There is a stream that runs through the grounds.  And a duck pond where two ducks reside.  Our first Sunday here one of the sweet older sisters in our ward insisted that we take Ava out to see the ducks.  Ava loves quacking at the ducks and on week days we often bring old bread to feed them.  Anyway back to the story.  So we were walking down Harvard Avenue and decided to cut through the grounds.  There is a brick wall that surrounds the grounds...

...See.  As we entered through the gate I nearly tripped over Ava as she bent down to pick up a leaf.  I never would have saw them if I hadn't have stopped so abruptly.  I saw movement out of the corner of my eye and I quickly turned my head and there between the brick wall and some shrubs was a very amorous couple.  I starred for just a moment out of surprise and then told Ava to get a move on.  I stopped by the duck pond and saw the couple leaving though the gate hand in hand.  She had black hair and red lipstick and was curvier.  He was tall and lanky and I imagined he preferred the curvier girls and in my mind I applauded him.  I imagined they'd been dating a few months and were hopelessly in love.  They would stroll out the garden gate and walk down the street lamp lighted dusk towards his car.  They were headed for an ice cream shop.  I told you I make up stories for people.  As they were leaving, for just a moment I felt a surge of envy.

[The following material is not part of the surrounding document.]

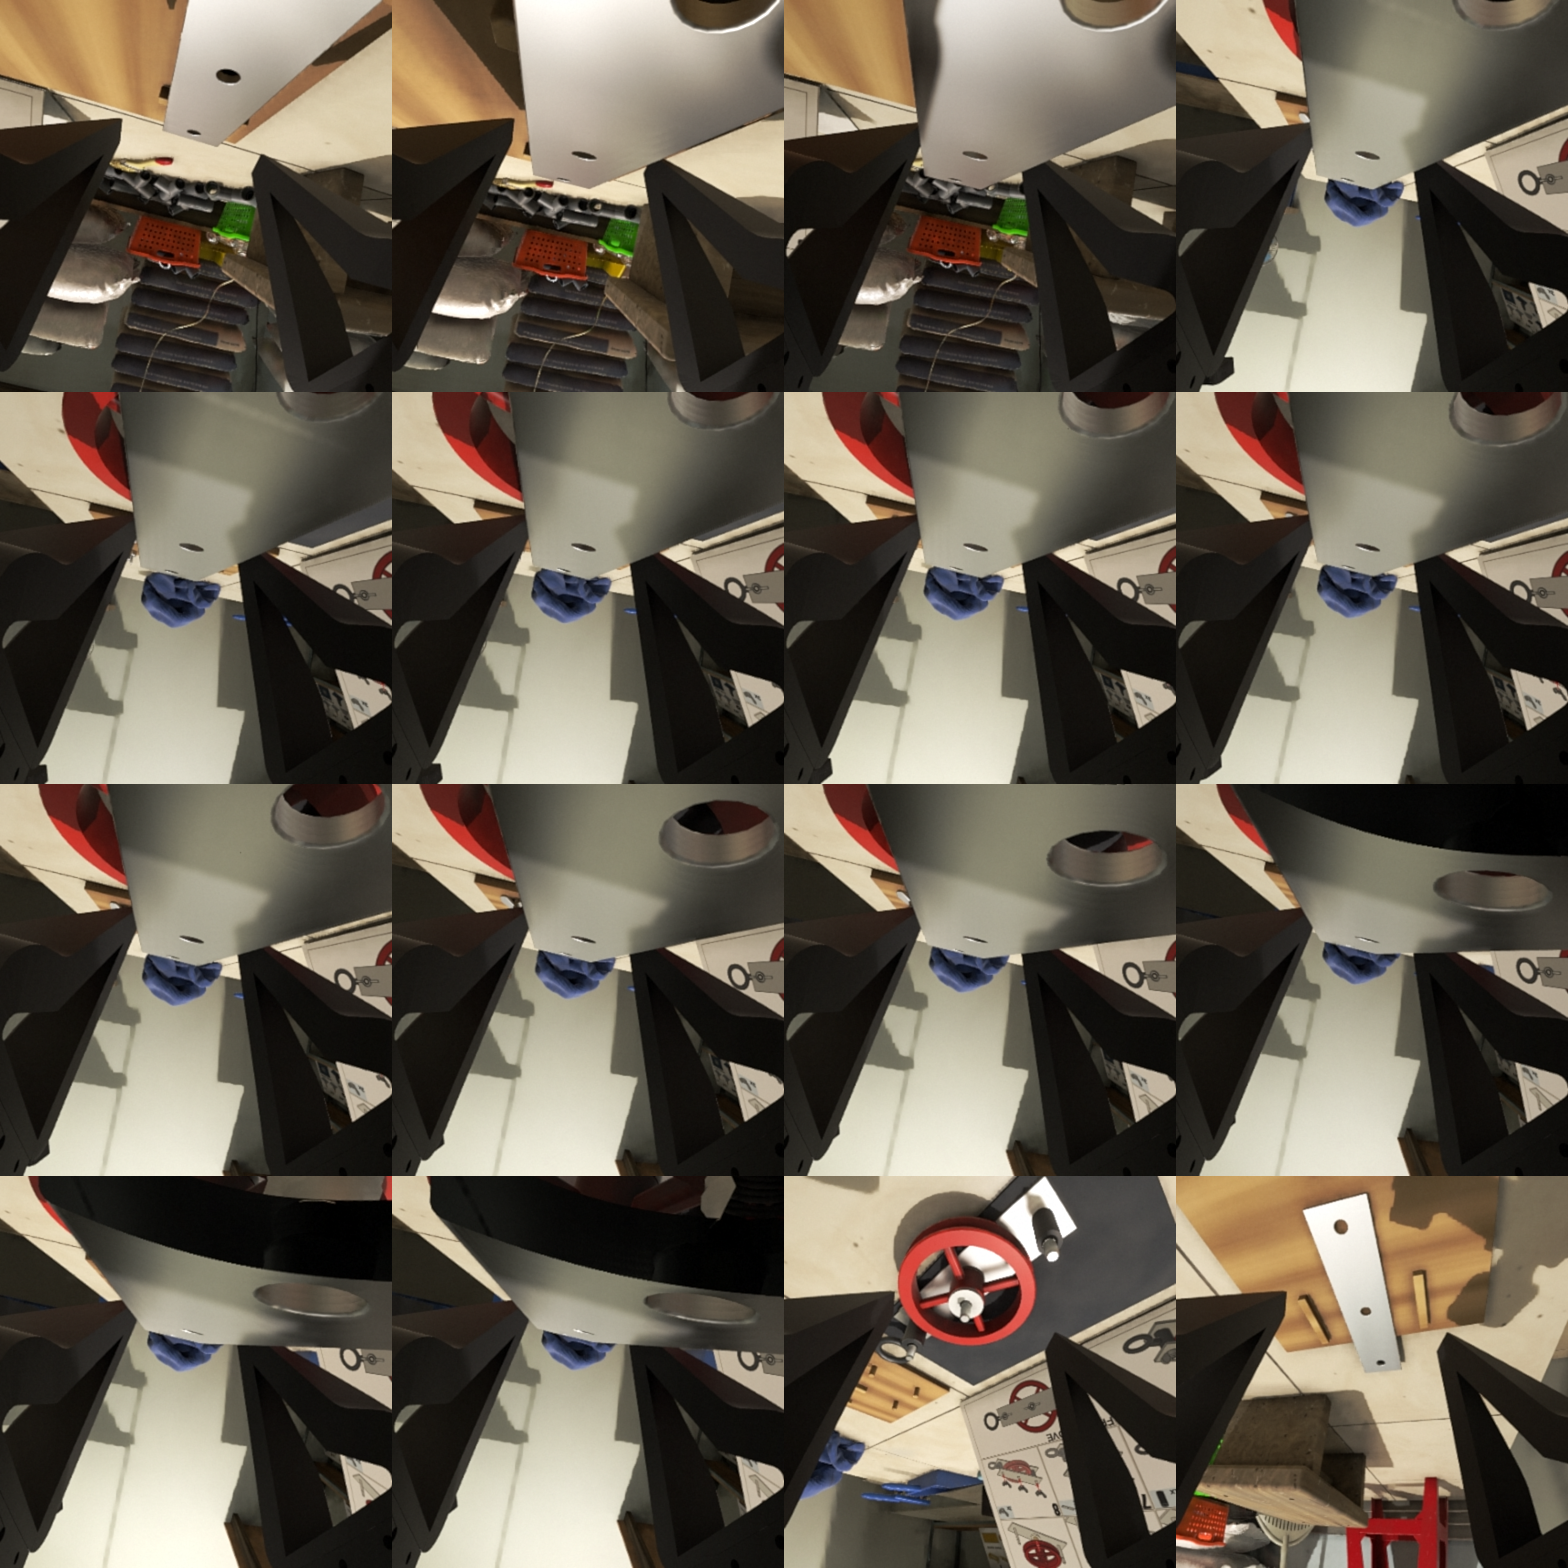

I've been married for nearly 7 years.  It's not even a blink of an eye in the scheme of things, I realize that.  There are many things that are so comfortable about knowing and loving someone day in and day out.  And there are many things that are not so comfortable.  I often wonder if I'm just a restless soul.  That after 7 years I'd stop mourning the slow disintegration of that spark of first love that burns so hot at the beginning of a relationship that slowly settles into a more even keeled every day love.  I partly blame society for it's glorification of the intense experience of falling in love with a person to the exclusion of all other stages of love.  And I partly blame myself for obsessively reading Victorian romance novels, crying over Disney movies, and watching Father of the Bride 123,000 times.  To say I had high expectations for love and marriage is a big understatement.  
 
Scientists have actually done studies on how long that first falling in love stage lasts and it's effect on the brain.  It turns out that type of love usually lasts 2 years at the max and the feelings and the chemicals they release actually act like a drug in your brain.  How do you stop missing that first kiss when all the memories you have of it are tied into that euphoric feeling so intoxicating to the system?  Sigh.  Can you blame me for giving that couple making out behind the brick wall an envious glare?  I admit making out on the grounds of a church house is a little odd, but the first time I walked around them I imagined myself in a Scarlett O'Hara ball gown snuggled up to Rhett Butler beneath the willow tree.  I know, stop with the period romances already...curse you Jane Austen! 
I'm not trying to bash long lasting love.  It's really the glue that keeps the wheels a churning in a family.  And the truth is I know and love my husband so much more today after going through trials and joys together than I did the day we were married.  But...I still miss it.  I still miss finding out about each other.  I miss those first tentative kisses.  I miss feeling on the cusp of a great adventure.  I've been thinking about it since that night and I've debated on taking Brig back to the garden wall and stealing a few kisses of my own.  But it would be rather embarrassing to have our Bishop discover us fawning over each other like common teenagers!  Does anyone else miss those first years together?  Or is it just me?